The vast majority of reality is just boring, and that’s part of the problem.

Now, part of the reason all those tweets felt real was simply that they were tweets. Twitter has become a Place of Authority, pretty much thanks to the Tangerine Trujillo himself. During the Obama years, politicians had Twitter accounts, but mostly run by interns with boring focus-grouped statements on them. Then this one asshole leveraged running a troll acount for eight years into the Presidency and started issuing insane government proclamations 280 characters at a time, and all of the sudden my Memories of Bad Summer Jobs past appears on your timeline right next to the actual President talking, a trusted news anchor, your mom, your best friend from high school, a major burger chain barfing up performative snark everyone knows is performative, your favorite author, the head of the CDC, fucking Captain Picard, and the Secretary of Energy.

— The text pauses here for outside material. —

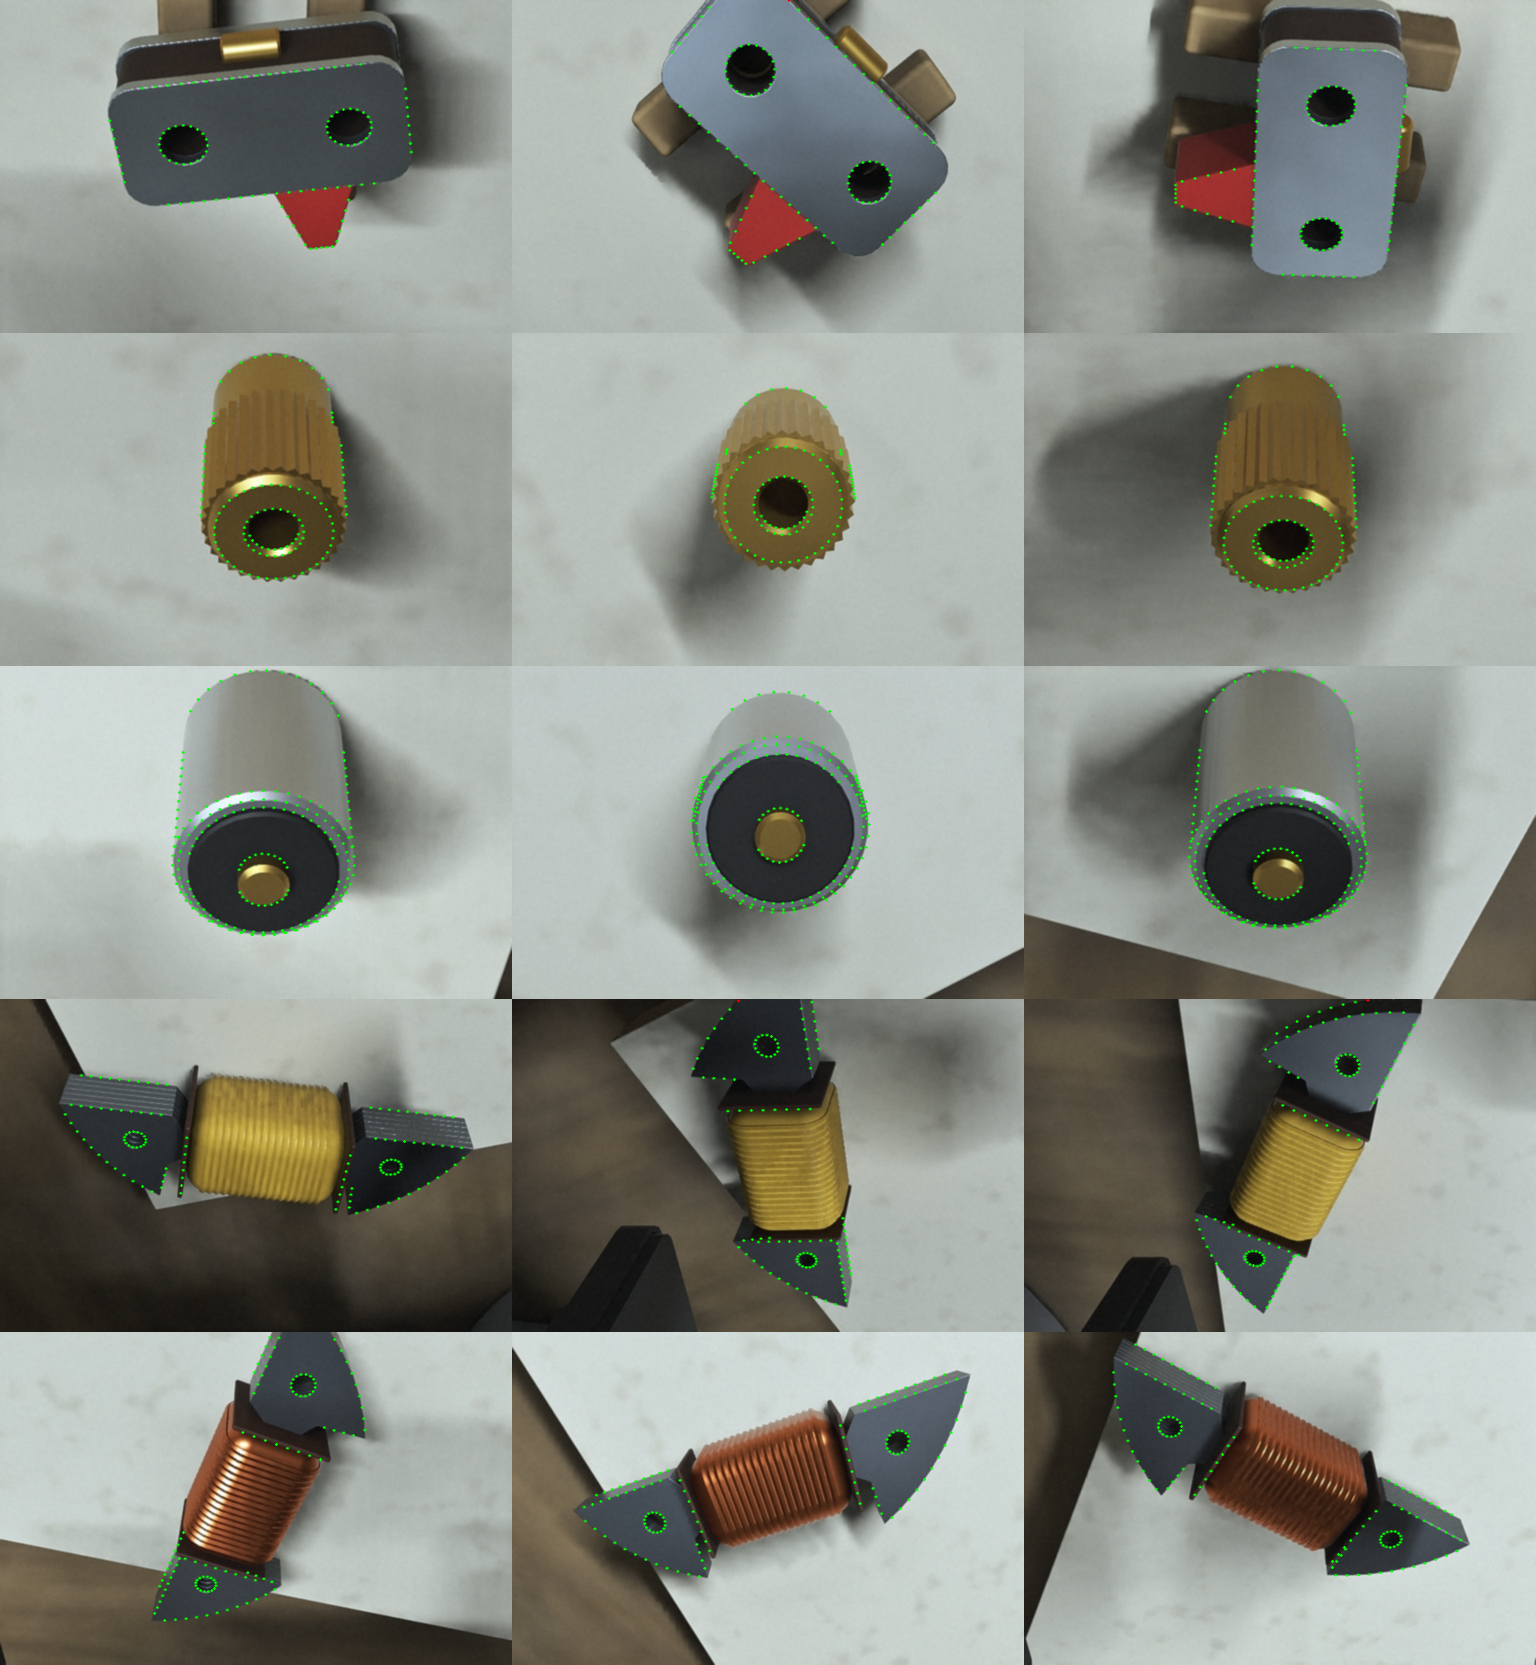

The human brain is VERY BAD at switching from accepting authority to doubting it that quickly. Twitter’s format evens out everyone’s speech so that it’s in the same font, on the same background, the same basic length and accepted methods of emphasis (asterisks, all caps, slashes etc to replace html markup Twitter doesn’t allow) and signalling in-group membership (hashtags, emojis) scrolling by like it’s all the same. Having to click over to a blog or an article (unless its hosted on a site which itself conveys authority) removes a little of this magic, which is part of why we’re all FUCKING TWEETING 27 TIMES IN A ROW RATHER THAN BLOGGING LIKE WE USED TO.

Past a certain point, and that point is way lower than you think, the mere fact that a tweet is being retweeted and liked invests it with authority, even if the retweets are actually arguing with the premise. Twitter’s UI also borrows authority from bigger accounts who retweet something, because retweets appear in the timeline as though the retweeter wrote it, and we have to decide to look down at the smaller, fainter notation at the bottom pointing to the account that originated it. If 100 people INCLUDING MY CONGRESSMAN/DAD/NEWS ANCHOR/NEIL DEGRASSE-TYSON thought this was right and worth sharing, it’s gotta be right!

And that’s how bots stole an election, kids.

But that’s all exteriority, the same way ideas being bound into a book, especially a book with a professionally-designed cover and available in a physical bookstore, especially a hardback with quotes from more famous authors whose opinions you value on the jacket, confers authority on them. 

The tweetstorm itself starts with the word So. So I have severe scars all over my legs. Like we were already having a conversation, just the two of us, and I organically thought of something to say and segued into it. There’s already an ease between us, since it feels like we were casually chatting, maybe even laughing about something, and then I was like oh yeah, that reminds me! So…

It also immediately tells you something that’s wrong with me. Some imperfection, something I might not even want most people to know. I have these horrible scars. They are very dramatic. Now we are intimate, as though we know each other in real life, because you know something ugly about me. What person, especially a woman on the internet, would talk about their body being so unpleasant and mangled if they didn’t have to to make a point, if they didn’t actually have dramatic scars? 

People are just so much more likely to believe anything you say if you shit on yourself a little before you say it. 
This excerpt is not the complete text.